Fotografía de Aurora Andrade |
Sabores de Veracruz
Por Ana Florencia L. Descotte
Mi bisabuela Modesta nació en 1900 o 1902, de sus tres hijos, mi abuela María Luisa era la más caprichosa. Fui pinche de mis dos abuelas desde los diez años hasta que empecé a hacerme cargo de la comida diaria de casa; aunque, en ocasiones de fiesta o chiles en nogada, volvía a mi cargo de pinche o, con suerte, fungía a veces como sous chef, sin delantal ni filipina. Doña Modestita nació en Las Vigas (Veracruz) y mi abuela, en Jalapa; a ellas les debo todo lo que sé de cocina tradicional, aunque, a los trece años, yo aprendía a moler en molcajete e ignoraba que estaba heredando una honrosa tradición: lo importante era la salsa verde (y no dejarme los dedos en la piedra por culpa del serrano).
Lo único que lamento es no haber aprendido más de la cocina originaria de Veracruz (en casa, la mesa lucía siempre manjares poblanos y el camarón que nos traía la corriente era más bien seco para las tortitas o los caldos), tal vez a mi bisabuela no se le ocurrió guardar y cargar nostalgias de mesa o tal vez dejó la patria chica demasiado joven (además, nació en una zona sin mar), pero nunca supe si poseía los secretos de la buena confección de un pulpo. Un dicho que solía evocar rezaba así: “mi mamá decía que con manteca, hasta las piedras son buenas”, acto seguido, untaba unas tortillas del día anterior con manteca de cerdo y las echaba en el comal, para ponerles encima habas, frijoles o salsa de chile pasilla. Cuando mis abuelas hablaban de Jalapa o del puerto, la comida que era el tema en común era muy simple: camarones al mojo, arroces y los tlacoyitos rellenos de haba o de alverjón.

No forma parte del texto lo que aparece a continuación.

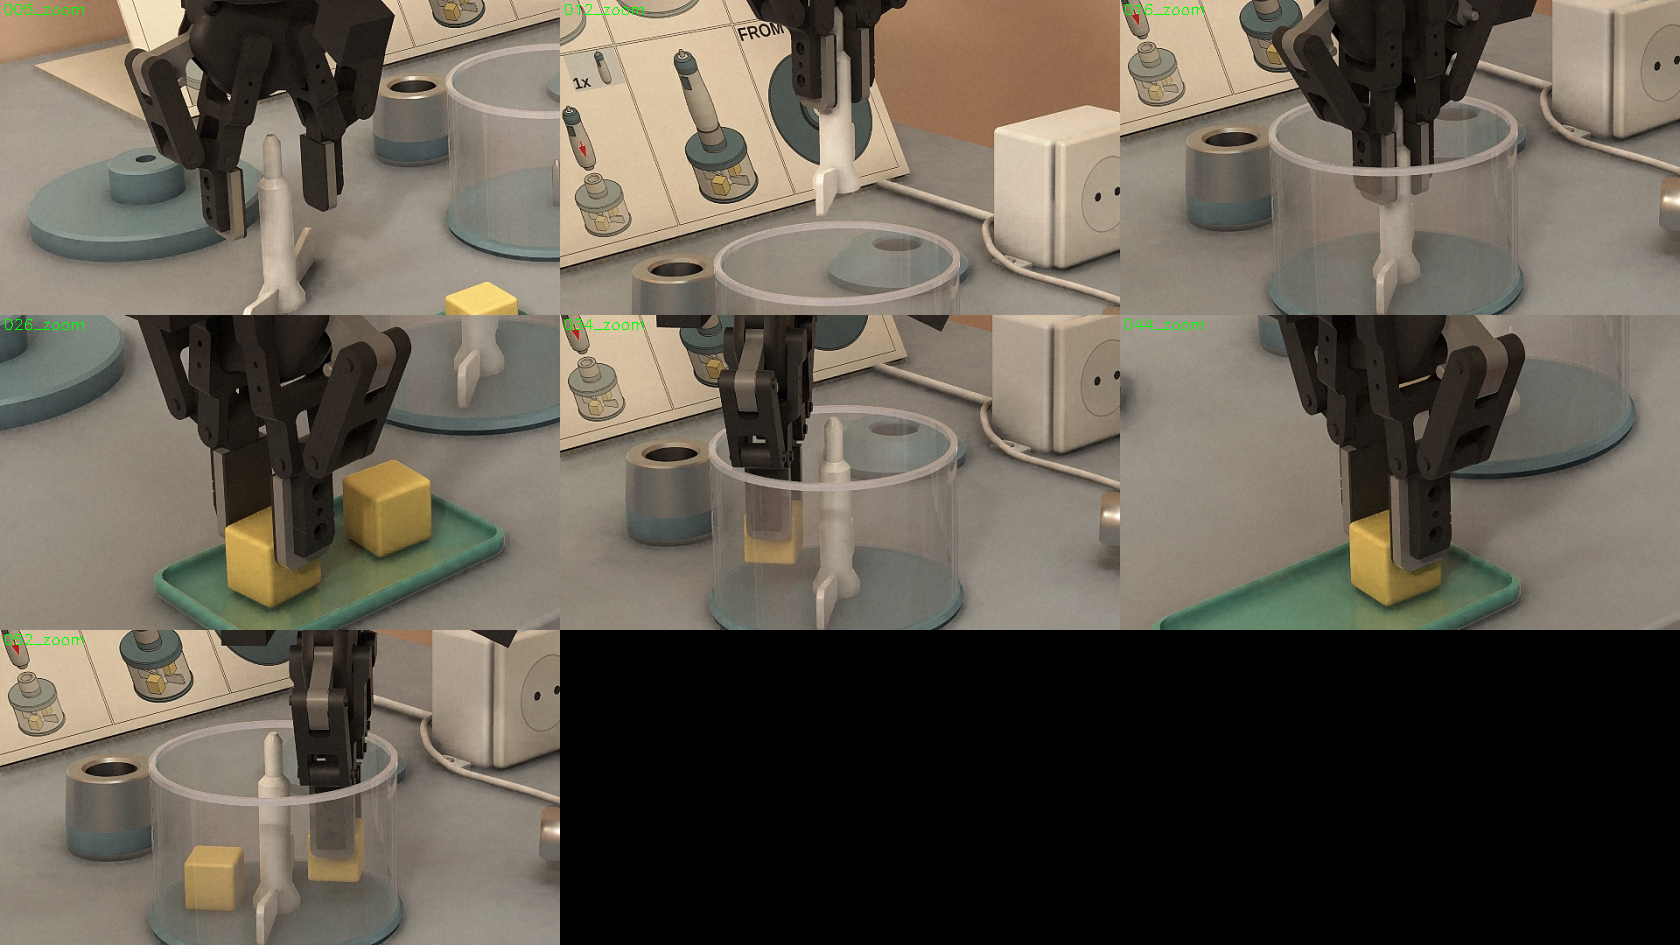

Allá por los años 1940, mi abuela Luisita se fue a vivir a la capital del país, por pura rebeldía (tendría unos veinte años). Aprendió taquimecanografía, trabajó como secretaria en el Departamento Central y vivía con una prima suya. A veces, se iba de pinta con otras secretarias: entraban a las tiendas elegantes a probarse sombreros. Otras veces, cuando no se quedaba mirándose al espejo, mi abuela se iba al cine; la película que más le gustaba, Lo que el viento se llevó; su actor favorito, Clarke Gable y las películas de Tin Tan o de Pedro Infante no las veía ni por error, eran churros que sólo veía la gente de baja estofa: aunque rebelde, ella era una señorita de alcurnia jalapeña. En esos mismos años, mientras mi abuela despreciaba ver a Joaquín Pardavé en la pantalla grande, terminó la Segunda Guerra Mundial, el progreso empezó a invadir el mundo civilizado y la cocina mexicana inició un proceso de transformación irreversible; lo que, desde luego afectaría más tarde la cocina de su mamá.
En cuanto a la herencia veracruzana de la cocina, también es vastísima, se formó, como toda la comida mexicana, gracias al mestizaje y su base –obvia o predecible– descansa en los mariscos; uno dice “a la veracruzana” y la asociación es automática.